Because after the game ended, as Lafayette fans, cheerleaders and players started to celebrate, a tussle broke out between members of the Lafayette team and the Lehigh team, which then had to be broken up by coaches. I can’t express to you how many times in my life I’ve wanted to sock a Michigan player, but that doesn’t mean you can go around acting on it!

Michigan State vs. the Snow


A very different kind of fight broke out in MSU’s stands on Saturday.

During the Spartans’ matchup at home against Indiana, their fans turned East Lansing’s snowy nightmarish weather into a way to have a little fun – with a good, old-fashioned snowball fight.

The lighthearted battle among spectators in the fan section was captured on video, and it perfectly encapsulates the unadulterated joy of being a college student cheering on your team no matter the weather.


SNOWBALL FIGHT IN EAST LANSING pic.twitter.com/EeVZsv8rWJ

— FOX College Football (@CFBONFOX) November 19, 2022

Fans also crafted a snowman (snow-fan?) who parked it in the bleachers and probably wished he could melt away, along with the Spartans’ lead. Because it’s not Big Ten football without a little wildness, and Indiana delivered by edging out the favored MSU (who led 21-7 at halftime), 39-31 in a game that went into double overtime after a brilliant 3rd quarter performance by Indiana.


We have another college football snowman fan in the stands. pic.twitter.com/MmMg2a9UxN

— Chris Vannini (@ChrisVannini) November 19, 2022
Tennessee vs. South Carolina


Three days ago, I was arguing Tennessee still had a good chance to make the playoffs. Those dreams were dashed Saturday when they were absolutely annihilated by the Gamecocks, 63-38.

The Gamecocks have been a very middle-of-the-road team all season ... average enough to be forgettable. Boy, did they change the narrative on Saturday night? It was a heartbreaker for Vols fans who saw a real path to glory after years of being the SEC laughing stock. Their win against Alabama was the apex of a season that felt a bit like a dream ... until Saturday reminded them that often, being a Vols fan is actually just a nightmare. Smoky, the goodest boy, did not deserve that.

To add insult to injury, Tennessee quarterback Hendon Hooker went down with a torn ACL and will miss the remainder of the season, likely ending his Heisman hopes if the two losses hadn’t already done so.

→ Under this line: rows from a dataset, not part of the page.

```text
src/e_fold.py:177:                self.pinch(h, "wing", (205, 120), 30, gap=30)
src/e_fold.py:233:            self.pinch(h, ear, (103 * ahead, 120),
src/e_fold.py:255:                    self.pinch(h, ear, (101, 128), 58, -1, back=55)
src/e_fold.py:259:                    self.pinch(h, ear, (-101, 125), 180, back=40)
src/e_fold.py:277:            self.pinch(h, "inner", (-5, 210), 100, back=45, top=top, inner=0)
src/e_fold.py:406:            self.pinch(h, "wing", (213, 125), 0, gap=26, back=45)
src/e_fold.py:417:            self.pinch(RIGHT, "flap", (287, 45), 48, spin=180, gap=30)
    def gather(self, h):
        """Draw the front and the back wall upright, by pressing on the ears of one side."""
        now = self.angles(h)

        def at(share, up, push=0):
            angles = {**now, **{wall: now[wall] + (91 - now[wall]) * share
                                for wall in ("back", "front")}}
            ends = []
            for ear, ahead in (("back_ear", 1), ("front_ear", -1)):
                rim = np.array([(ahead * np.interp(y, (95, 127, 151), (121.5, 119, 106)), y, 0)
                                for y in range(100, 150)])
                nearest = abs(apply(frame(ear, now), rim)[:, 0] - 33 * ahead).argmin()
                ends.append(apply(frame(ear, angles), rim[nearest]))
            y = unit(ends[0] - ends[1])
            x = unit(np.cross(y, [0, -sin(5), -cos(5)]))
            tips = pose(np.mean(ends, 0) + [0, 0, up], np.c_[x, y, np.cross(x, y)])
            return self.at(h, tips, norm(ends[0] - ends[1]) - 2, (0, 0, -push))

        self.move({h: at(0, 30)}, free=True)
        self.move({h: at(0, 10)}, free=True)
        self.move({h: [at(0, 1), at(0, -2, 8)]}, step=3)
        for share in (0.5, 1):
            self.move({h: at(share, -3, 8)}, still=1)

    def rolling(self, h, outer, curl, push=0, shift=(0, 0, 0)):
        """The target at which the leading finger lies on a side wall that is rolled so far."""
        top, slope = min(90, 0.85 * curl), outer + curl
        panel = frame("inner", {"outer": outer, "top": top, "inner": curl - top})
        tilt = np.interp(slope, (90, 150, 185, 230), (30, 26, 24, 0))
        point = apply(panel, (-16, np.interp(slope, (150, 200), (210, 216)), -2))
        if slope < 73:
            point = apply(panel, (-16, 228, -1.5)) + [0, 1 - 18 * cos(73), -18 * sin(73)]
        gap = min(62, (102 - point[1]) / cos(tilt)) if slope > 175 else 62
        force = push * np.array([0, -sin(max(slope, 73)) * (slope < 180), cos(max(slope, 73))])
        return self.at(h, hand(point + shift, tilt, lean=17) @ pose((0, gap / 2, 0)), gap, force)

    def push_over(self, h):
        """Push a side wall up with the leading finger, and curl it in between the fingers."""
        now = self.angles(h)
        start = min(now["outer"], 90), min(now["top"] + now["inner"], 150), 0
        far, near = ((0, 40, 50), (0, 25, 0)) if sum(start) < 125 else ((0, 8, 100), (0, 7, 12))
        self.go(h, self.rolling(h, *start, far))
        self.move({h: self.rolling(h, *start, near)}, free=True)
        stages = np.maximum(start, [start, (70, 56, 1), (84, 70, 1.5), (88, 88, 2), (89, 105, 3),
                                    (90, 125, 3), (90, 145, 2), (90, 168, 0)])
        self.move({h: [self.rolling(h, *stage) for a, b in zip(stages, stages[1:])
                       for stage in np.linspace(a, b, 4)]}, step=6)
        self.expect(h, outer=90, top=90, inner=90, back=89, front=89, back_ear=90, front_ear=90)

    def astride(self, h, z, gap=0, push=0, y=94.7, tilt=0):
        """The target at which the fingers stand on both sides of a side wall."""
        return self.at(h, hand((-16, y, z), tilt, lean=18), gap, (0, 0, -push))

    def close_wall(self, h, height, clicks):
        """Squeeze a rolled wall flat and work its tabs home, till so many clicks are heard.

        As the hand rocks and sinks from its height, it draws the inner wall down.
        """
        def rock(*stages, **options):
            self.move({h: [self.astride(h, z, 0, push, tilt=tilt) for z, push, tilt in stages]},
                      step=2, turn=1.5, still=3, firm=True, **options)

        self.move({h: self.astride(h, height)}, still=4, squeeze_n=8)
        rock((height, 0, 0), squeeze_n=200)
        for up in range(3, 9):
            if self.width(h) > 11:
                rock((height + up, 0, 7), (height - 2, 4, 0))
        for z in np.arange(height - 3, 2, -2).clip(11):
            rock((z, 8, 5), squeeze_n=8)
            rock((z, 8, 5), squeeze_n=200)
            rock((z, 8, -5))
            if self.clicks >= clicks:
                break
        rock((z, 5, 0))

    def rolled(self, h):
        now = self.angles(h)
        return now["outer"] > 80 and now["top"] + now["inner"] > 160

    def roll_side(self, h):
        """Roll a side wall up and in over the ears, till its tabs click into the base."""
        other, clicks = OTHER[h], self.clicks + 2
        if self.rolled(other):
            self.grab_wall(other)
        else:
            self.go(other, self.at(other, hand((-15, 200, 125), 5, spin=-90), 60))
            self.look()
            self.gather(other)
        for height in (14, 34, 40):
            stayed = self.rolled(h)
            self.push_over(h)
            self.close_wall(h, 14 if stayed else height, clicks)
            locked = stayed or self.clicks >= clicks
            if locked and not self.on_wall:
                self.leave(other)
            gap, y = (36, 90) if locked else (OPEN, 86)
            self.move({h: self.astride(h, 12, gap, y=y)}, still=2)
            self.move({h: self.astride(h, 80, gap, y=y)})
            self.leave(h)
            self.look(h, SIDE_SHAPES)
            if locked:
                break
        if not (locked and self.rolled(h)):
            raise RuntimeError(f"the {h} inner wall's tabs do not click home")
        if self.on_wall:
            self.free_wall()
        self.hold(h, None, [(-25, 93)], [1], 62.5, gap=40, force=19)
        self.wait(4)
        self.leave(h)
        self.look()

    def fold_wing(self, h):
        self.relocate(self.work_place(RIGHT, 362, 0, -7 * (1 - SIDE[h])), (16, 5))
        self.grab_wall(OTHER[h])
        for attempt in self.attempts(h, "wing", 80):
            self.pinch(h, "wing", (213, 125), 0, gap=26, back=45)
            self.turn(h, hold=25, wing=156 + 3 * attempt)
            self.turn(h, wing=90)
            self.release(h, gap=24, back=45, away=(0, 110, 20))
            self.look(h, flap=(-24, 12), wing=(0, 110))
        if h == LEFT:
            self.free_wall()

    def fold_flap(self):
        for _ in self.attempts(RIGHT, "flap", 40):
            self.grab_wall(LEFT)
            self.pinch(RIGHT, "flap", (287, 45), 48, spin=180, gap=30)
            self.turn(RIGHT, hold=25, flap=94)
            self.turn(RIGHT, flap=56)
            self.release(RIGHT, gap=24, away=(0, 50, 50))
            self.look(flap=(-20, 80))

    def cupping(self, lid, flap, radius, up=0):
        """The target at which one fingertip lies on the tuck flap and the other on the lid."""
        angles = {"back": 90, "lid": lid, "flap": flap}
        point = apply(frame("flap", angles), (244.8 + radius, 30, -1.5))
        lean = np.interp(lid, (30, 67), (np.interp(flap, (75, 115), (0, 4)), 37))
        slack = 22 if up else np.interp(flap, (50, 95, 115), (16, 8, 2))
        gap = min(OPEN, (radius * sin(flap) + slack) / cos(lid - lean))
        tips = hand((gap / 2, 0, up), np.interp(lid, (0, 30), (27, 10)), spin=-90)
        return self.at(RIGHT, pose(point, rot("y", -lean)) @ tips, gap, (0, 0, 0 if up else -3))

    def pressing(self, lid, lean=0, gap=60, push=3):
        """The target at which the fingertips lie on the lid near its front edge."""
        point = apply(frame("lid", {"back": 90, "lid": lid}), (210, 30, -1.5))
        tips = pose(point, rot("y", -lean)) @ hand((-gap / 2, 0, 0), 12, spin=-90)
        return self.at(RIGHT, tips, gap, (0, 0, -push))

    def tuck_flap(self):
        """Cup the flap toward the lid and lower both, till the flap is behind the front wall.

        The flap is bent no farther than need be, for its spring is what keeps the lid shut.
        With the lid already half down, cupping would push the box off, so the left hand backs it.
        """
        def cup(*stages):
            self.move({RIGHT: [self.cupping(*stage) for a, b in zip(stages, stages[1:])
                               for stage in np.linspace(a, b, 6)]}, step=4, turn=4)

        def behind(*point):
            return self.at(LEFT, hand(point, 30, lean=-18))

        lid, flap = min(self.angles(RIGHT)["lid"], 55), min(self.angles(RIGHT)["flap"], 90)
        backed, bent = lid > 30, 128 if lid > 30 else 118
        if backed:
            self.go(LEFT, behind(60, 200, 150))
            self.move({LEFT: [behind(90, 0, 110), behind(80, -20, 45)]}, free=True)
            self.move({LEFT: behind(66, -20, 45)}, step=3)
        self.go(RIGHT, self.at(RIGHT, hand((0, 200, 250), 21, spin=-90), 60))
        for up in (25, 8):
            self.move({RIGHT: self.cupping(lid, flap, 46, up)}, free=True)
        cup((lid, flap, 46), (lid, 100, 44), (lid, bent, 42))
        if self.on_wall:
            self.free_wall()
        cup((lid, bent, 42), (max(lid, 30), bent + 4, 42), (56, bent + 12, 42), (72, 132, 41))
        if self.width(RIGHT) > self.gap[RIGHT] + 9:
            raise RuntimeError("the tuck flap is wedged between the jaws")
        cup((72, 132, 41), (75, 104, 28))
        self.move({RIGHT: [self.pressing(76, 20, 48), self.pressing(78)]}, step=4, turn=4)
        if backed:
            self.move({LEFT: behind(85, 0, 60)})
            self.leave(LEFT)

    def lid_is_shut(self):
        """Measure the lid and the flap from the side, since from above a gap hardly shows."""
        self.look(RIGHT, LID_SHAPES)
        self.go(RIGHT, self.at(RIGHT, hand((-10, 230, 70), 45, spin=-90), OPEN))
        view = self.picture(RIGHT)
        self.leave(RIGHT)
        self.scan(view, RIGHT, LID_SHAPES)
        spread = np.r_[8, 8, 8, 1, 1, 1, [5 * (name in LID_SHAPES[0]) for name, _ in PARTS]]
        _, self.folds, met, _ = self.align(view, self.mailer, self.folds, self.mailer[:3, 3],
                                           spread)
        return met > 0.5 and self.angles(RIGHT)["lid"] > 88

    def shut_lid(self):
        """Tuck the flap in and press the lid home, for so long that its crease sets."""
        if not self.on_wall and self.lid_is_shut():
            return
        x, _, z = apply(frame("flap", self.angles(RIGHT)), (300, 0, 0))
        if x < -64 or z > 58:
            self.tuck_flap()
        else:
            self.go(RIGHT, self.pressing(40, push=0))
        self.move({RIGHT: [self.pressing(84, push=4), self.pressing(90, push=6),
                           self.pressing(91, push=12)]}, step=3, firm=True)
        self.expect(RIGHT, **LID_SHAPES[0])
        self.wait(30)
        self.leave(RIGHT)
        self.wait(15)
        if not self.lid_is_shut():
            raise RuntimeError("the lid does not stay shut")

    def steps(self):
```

On the other side, you have to hand it to the unranked Gamecocks for this victory. They looked fantastic, and it was their coach Shane Beamer’s first win over a top-five team. If shocking underdog wins are your thing, this was the game for you.

Pac-12 After Dark


USC and UCLA delivered a bar fight of a rivalry game. While USC looked like a burly, brawny guy who could knock you out with one right hook, UCLA was the scrappy guy who just keeps swinging until something connects.

And the result was a game that ultimately came down to UCLA quarterback Dorian Thompson-Robinson’s interception on the Bruins’ final drive, positioning USC to win this game by a mere three points.

Though the margin of victory was small, the implications were huge, as this game put the Trojans in a genuine position to sneak into the playoffs.

And it wasn’t just USC and UCLA delivering excitement late into the night. Oregon and Utah delivered a defensive showdown that also ended in a mere three-point victory. Now, if Oregon wins against Oregon State next week, they could be USC’s final roadblock to the playoffs. Assuming both teams win out (but as a chaos monger, I am obligated to remind you what they say about people who assume), they’ll meet in the Pac-12 Championship in two weeks in a game that could determine whether USC gets to return to postseason conversations for the first time since Pete Carroll was running the show.